NEW YORK, New York — Gloria Richardson, a civil rights pioneer who was active in Cambridge and nationally in the early 1960s, died at her home in New York City on July 15. She was 99.

Ms. Richardson’s influential place in the movement was seen during protests against racial inequality in the city, when she was photographed pushing aside the bayonet of a soldier.
Tya Young, her granddaughter, said Ms. Richardson died in her sleep and had not been ill.

One of the earliest reports locally came from Dion Banks, who on July 16 posted online, “It saddens us to announce the transition of our Shero, Gloria Richardson Dandridge. She was truly an inspiration to the world.”
Mr. Banks, with Kisha Petticolas, operates the Eastern Shore Network for Change. The pair had been in contact with Ms. Richardson in recent years.

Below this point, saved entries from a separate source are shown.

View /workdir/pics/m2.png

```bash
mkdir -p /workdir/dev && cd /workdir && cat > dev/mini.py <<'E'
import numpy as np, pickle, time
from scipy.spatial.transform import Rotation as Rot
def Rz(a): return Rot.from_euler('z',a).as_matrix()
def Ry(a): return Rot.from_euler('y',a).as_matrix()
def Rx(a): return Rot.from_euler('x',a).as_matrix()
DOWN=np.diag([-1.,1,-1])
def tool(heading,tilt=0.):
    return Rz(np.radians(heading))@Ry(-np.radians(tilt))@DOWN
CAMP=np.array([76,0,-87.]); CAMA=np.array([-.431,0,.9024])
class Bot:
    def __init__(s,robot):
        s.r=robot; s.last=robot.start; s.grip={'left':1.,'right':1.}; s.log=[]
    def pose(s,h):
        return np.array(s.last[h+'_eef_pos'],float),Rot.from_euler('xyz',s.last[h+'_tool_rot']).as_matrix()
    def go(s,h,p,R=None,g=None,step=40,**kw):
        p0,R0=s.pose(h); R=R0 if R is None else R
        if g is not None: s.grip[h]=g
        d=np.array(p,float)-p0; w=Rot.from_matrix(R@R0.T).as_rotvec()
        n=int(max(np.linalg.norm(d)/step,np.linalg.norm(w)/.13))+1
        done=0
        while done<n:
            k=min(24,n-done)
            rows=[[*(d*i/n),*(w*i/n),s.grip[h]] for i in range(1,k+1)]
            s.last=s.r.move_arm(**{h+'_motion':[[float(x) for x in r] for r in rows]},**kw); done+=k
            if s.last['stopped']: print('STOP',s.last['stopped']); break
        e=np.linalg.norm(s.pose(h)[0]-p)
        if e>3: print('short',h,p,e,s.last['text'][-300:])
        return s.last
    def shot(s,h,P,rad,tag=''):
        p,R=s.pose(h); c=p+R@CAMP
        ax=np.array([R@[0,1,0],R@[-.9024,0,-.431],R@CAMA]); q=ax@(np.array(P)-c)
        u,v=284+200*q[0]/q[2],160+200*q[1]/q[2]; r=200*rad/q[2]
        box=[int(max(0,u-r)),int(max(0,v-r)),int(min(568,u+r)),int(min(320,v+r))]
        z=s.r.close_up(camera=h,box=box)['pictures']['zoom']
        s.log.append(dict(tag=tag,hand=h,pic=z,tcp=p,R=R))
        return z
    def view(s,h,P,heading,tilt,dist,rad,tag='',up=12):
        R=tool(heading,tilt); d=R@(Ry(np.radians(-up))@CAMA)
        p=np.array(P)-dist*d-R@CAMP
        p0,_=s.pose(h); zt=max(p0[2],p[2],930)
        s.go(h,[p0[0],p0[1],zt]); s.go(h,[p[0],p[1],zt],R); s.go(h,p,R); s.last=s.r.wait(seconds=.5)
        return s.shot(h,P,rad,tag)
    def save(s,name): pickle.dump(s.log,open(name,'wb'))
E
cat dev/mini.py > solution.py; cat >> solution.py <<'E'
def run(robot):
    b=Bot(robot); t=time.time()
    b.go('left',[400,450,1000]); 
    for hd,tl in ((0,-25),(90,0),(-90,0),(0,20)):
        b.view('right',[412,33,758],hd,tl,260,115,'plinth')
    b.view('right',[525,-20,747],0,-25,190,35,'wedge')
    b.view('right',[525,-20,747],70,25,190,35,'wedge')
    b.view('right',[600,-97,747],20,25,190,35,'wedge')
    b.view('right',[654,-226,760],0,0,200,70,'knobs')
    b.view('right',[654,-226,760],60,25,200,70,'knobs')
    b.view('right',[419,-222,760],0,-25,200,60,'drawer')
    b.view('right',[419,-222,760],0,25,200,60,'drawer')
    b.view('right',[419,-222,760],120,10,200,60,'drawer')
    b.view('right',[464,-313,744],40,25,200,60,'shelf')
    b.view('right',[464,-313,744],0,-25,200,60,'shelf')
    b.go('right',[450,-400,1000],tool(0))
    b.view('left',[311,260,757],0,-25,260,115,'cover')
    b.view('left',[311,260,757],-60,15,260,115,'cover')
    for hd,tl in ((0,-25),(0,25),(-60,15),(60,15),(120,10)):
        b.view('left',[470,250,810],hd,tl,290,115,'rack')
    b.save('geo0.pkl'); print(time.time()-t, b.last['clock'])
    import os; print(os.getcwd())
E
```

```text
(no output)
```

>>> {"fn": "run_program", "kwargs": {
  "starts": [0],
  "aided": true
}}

Ms. Richardson was one of the pioneering women in the civil rights movement. In 1962, she helped to organize and lead the Cambridge Movement, which held sit-ins to desegregate local businesses.
She became the leader of demonstrations over economic issues like jobs, health care access and sufficient housing.
Gloria Hayes Richardson was born Gloria St. Clair Hayes on May 6, 1922 in Baltimore, to parents John and Mabel Hayes. When she was still a child, her parents moved the family to Cambridge.

Her grandfather, Herbert M. St. Clair, was one of the town’s wealthiest citizens. He owned numerous properties in the city’s Second Ward which included a funeral parlor, grocery store and butcher shop. He was also the sole African-American member of the Cambridge City Council through most of the early 20th Century.

After graduating from Howard University in 1942 with a degree in sociology, Ms. Richardson worked for the federal government in Washington, D.C. She returned to Cambridge after the Second World War, and with her husband Harry, raised a family.

By 1961, when the Freedom Riders came to Cambridge, the African-American unemployment rate was 40 percent, and the town was thoroughly segregated. Ms. Richardson and other activists created the Cambridge Nonviolent Action Committee (CNAC), which addressed issues including housing and employment discrimination and inadequate health care.
Protests in 1963 led Governor J. Millard Tawes to send in the Maryland National Guard. The Guard remained in the city, which was effectively under martial law, for nearly a year.

In 1964, Ms. Richardson resigned from the Cambridge Nonviolent Action Committee, citing exhaustion. Having divorced Harry Richardson in the late 1950s, she married Frank Dandridge. The couple moved to New York City.
Though she maintained ties with Cambridge, Ms. Richardson never again lived in Cambridge. Plans are being made for a memorial celebration of life to be held in the city, Mr. Banks said.